The last rebel supply route into the besieged Syrian city of Aleppo has been cut by regime forces, according to the UK-based Syrian Observatory for Human Rights. If confirmed, the development would be a major boost for forces loyal to the regime of President Bashar al-Assad and a devastating blow to the rebels.
There are now fears the 300,000 civilians in the rebel-held enclaves in the east of Aleppo could be starved out and aid agencies warn food could run out within weeks.
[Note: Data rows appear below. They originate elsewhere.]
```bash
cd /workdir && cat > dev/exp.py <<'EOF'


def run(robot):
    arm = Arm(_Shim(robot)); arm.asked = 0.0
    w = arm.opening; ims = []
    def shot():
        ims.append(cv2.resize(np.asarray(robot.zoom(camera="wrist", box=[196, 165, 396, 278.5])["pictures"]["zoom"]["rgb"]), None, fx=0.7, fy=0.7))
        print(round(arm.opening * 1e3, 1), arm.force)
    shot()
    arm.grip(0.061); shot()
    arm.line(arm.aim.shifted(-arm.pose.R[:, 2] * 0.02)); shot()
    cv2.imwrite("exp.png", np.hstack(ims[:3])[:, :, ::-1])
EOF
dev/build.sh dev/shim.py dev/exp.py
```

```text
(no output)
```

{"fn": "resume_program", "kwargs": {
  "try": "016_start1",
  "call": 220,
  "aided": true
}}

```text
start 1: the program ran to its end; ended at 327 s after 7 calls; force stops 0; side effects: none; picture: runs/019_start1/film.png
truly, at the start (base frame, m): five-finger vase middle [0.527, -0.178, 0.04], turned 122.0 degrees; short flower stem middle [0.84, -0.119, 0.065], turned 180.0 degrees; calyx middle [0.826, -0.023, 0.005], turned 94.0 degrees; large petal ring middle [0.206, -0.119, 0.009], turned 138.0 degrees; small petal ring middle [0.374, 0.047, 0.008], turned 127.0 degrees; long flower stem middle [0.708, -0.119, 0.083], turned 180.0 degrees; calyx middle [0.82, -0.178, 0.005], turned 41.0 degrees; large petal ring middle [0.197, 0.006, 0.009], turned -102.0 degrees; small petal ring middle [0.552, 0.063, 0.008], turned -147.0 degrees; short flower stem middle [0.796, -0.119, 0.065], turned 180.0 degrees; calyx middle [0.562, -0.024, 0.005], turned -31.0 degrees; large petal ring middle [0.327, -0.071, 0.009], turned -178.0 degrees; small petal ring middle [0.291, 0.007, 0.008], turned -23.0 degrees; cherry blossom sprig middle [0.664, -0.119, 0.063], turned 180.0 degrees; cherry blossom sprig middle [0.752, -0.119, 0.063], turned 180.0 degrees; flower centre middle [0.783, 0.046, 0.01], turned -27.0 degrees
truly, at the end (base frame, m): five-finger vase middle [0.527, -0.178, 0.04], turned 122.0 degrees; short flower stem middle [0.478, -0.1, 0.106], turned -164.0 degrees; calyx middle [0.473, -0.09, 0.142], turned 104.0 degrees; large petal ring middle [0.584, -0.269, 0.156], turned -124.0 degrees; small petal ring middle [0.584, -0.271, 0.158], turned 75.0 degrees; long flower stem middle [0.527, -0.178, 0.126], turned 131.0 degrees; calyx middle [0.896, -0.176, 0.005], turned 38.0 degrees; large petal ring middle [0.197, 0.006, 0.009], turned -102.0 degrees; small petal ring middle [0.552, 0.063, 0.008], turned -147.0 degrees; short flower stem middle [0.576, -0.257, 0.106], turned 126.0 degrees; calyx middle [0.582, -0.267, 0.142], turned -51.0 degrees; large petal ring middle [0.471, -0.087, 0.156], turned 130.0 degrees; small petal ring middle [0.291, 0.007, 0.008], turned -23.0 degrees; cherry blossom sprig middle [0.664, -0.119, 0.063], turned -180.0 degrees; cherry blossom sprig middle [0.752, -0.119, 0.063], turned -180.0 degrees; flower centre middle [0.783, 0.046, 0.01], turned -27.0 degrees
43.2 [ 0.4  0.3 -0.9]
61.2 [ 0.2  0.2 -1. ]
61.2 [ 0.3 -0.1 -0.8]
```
Unicef has warned that medical facilities have been deliberately targeted and food warehouses have also been bombed.
The announcement comes after the Syrian regime siezed Castello Road, which had been used as a supply line. The army then texted residents of Aleppo and told them to lay down their weapons.
Some humanitarian corridors are said to have been established for civilians, but it is unclear if any would be able to use them without being fired on by one side or another.
Aleppo has been continually bombarded for much of the five-year civil war, in which up to 400,000 people have died across Syria. Most recently on Tuesday (26 July), 18 people died in the al-Mashhad neighbourhood of Aleppo when it came under attack from government thelicopters, Al Jazeera reported. Earlier this week, 42 civilians were killed in the nearby city of al-Atareb, again by pro-al-Assad government forces.
Ordinary civilians in Syria have been killed by all sides during the fighting. The Islamic State (Isis) has also inflicted heavy losses in recent days, killing almost 50 people in a truck and motorcycle bomb attack in Qamishli, to the east.
Last week US-led coalition air strikes killed between 56 and 167 civilians near Manbij, where IS (Daesh) had been reportedly using them as human shields. The US will launch a formal investigation into the incident, US military spokesman Colonel Chris Garver said.